Direktur Pamobvit Polda Kalsel, Kombes Pol Sukron, menambahkan bahwa pengamanan Obvitnas kini memerlukan pendekatan modern, adaptif, dan responsif. Menurutnya, kerja sama multipihak sangat dibutuhkan.
“Pamobvit tidak dapat bekerja sendiri. Sektor energi seperti PLN Indonesia Power adalah mitra penting dalam membangun sistem keamanan terpadu. Melalui MoU dan PKT ini, kami memastikan standar pengamanan terus ditingkatkan dengan komunikasi yang cepat dan terkoordinasi,” ungkap Sukron.

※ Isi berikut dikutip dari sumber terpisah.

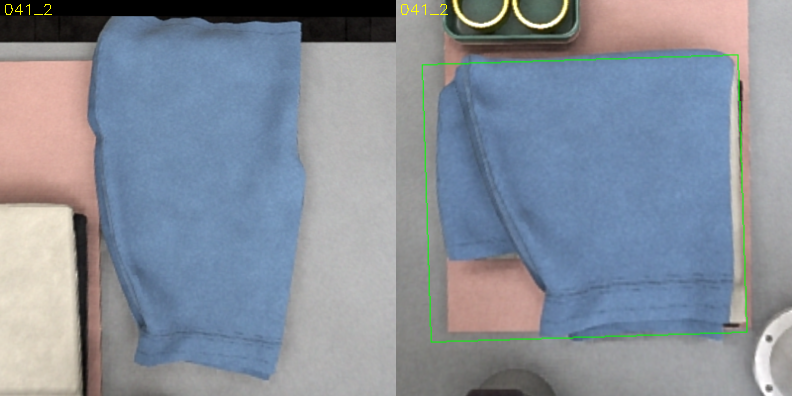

Dari pihak PLN Indonesia Power, Senior Manager UBP Asam Asam, Reo Yanuar Hadi, menilai penguatan sinergi dengan kepolisian sebagai langkah strategis menjaga keandalan pasokan listrik di Kalsel.
“Keamanan adalah fondasi utama operasional pembangkit. Dengan dukungan Ditpamobvit Polda Kalsel, kesiapsiagaan dan keselamatan operasional pembangkit kami akan semakin kuat,” ujarnya.
Acara ditutup dengan penandatanganan dokumen kerja sama serta foto bersama sebagai simbol komitmen jangka panjang kedua pihak. Penguatan sinergi ini diharapkan mampu meningkatkan stabilitas keamanan objek vital strategis yang menunjang pembangunan nasional.